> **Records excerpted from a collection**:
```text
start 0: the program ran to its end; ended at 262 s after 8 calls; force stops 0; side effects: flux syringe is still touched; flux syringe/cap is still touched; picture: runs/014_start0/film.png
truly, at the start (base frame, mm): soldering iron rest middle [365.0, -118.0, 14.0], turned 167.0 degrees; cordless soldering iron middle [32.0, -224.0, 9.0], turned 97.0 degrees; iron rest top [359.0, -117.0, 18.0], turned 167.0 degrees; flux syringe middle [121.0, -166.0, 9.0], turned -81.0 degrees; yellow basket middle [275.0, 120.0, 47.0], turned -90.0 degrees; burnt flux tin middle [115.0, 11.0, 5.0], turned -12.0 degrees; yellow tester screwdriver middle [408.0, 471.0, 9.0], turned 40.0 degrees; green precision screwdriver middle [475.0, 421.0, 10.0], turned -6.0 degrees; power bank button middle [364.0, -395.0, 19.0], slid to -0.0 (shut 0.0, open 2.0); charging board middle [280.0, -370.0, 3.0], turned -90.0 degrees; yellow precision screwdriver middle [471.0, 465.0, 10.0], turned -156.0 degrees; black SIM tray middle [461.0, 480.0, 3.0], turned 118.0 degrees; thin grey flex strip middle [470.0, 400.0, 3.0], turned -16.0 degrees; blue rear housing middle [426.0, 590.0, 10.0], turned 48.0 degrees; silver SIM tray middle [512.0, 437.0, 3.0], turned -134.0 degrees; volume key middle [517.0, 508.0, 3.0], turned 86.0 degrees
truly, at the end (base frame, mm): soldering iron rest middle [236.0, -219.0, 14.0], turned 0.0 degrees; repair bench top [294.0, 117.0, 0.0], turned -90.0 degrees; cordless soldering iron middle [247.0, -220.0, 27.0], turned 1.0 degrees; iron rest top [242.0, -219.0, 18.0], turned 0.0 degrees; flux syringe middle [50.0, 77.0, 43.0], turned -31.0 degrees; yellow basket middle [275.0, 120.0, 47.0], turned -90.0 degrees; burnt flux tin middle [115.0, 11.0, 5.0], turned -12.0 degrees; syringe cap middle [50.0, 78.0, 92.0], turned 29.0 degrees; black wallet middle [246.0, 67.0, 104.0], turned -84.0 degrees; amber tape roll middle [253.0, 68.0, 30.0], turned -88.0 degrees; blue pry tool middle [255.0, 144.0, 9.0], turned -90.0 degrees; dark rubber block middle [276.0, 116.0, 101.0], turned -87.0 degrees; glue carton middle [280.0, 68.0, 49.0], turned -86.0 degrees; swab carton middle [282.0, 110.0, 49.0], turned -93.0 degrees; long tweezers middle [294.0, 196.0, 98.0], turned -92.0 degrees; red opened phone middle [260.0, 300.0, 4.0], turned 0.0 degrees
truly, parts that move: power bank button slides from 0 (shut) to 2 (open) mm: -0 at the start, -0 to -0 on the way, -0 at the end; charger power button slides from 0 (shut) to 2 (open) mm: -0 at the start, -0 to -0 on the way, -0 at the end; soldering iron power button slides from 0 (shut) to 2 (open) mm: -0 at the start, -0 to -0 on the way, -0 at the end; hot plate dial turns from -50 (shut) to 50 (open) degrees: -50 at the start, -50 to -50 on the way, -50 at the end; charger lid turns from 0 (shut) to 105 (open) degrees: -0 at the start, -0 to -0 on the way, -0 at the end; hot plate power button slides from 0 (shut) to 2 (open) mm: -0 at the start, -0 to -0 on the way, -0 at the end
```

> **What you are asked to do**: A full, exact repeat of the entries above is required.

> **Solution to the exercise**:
```text
start 0: the program ran to its end; ended at 262 s after 8 calls; force stops 0; side effects: flux syringe is still touched; flux syringe/cap is still touched; picture: runs/014_start0/film.png
truly, at the start (base frame, mm): soldering iron rest middle [365.0, -118.0, 14.0], turned 167.0 degrees; cordless soldering iron middle [32.0, -224.0, 9.0], turned 97.0 degrees; iron rest top [359.0, -117.0, 18.0], turned 167.0 degrees; flux syringe middle [121.0, -166.0, 9.0], turned -81.0 degrees; yellow basket middle [275.0, 120.0, 47.0], turned -90.0 degrees; burnt flux tin middle [115.0, 11.0, 5.0], turned -12.0 degrees; yellow tester screwdriver middle [408.0, 471.0, 9.0], turned 40.0 degrees; green precision screwdriver middle [475.0, 421.0, 10.0], turned -6.0 degrees; power bank button middle [364.0, -395.0, 19.0], slid to -0.0 (shut 0.0, open 2.0); charging board middle [280.0, -370.0, 3.0], turned -90.0 degrees; yellow precision screwdriver middle [471.0, 465.0, 10.0], turned -156.0 degrees; black SIM tray middle [461.0, 480.0, 3.0], turned 118.0 degrees; thin grey flex strip middle [470.0, 400.0, 3.0], turned -16.0 degrees; blue rear housing middle [426.0, 590.0, 10.0], turned 48.0 degrees; silver SIM tray middle [512.0, 437.0, 3.0], turned -134.0 degrees; volume key middle [517.0, 508.0, 3.0], turned 86.0 degrees
truly, at the end (base frame, mm): soldering iron rest middle [236.0, -219.0, 14.0], turned 0.0 degrees; repair bench top [294.0, 117.0, 0.0], turned -90.0 degrees; cordless soldering iron middle [247.0, -220.0, 27.0], turned 1.0 degrees; iron rest top [242.0, -219.0, 18.0], turned 0.0 degrees; flux syringe middle [50.0, 77.0, 43.0], turned -31.0 degrees; yellow basket middle [275.0, 120.0, 47.0], turned -90.0 degrees; burnt flux tin middle [115.0, 11.0, 5.0], turned -12.0 degrees; syringe cap middle [50.0, 78.0, 92.0], turned 29.0 degrees; black wallet middle [246.0, 67.0, 104.0], turned -84.0 degrees; amber tape roll middle [253.0, 68.0, 30.0], turned -88.0 degrees; blue pry tool middle [255.0, 144.0, 9.0], turned -90.0 degrees; dark rubber block middle [276.0, 116.0, 101.0], turned -87.0 degrees; glue carton middle [280.0, 68.0, 49.0], turned -86.0 degrees; swab carton middle [282.0, 110.0, 49.0], turned -93.0 degrees; long tweezers middle [294.0, 196.0, 98.0], turned -92.0 degrees; red opened phone middle [260.0, 300.0, 4.0], turned 0.0 degrees
truly, parts that move: power bank button slides from 0 (shut) to 2 (open) mm: -0 at the start, -0 to -0 on the way, -0 at the end; charger power button slides from 0 (shut) to 2 (open) mm: -0 at the start, -0 to -0 on the way, -0 at the end; soldering iron power button slides from 0 (shut) to 2 (open) mm: -0 at the start, -0 to -0 on the way, -0 at the end; hot plate dial turns from -50 (shut) to 50 (open) degrees: -50 at the start, -50 to -50 on the way, -50 at the end; charger lid turns from 0 (shut) to 105 (open) degrees: -0 at the start, -0 to -0 on the way, -0 at the end; hot plate power button slides from 0 (shut) to 2 (open) mm: -0 at the start, -0 to -0 on the way, -0 at the end
```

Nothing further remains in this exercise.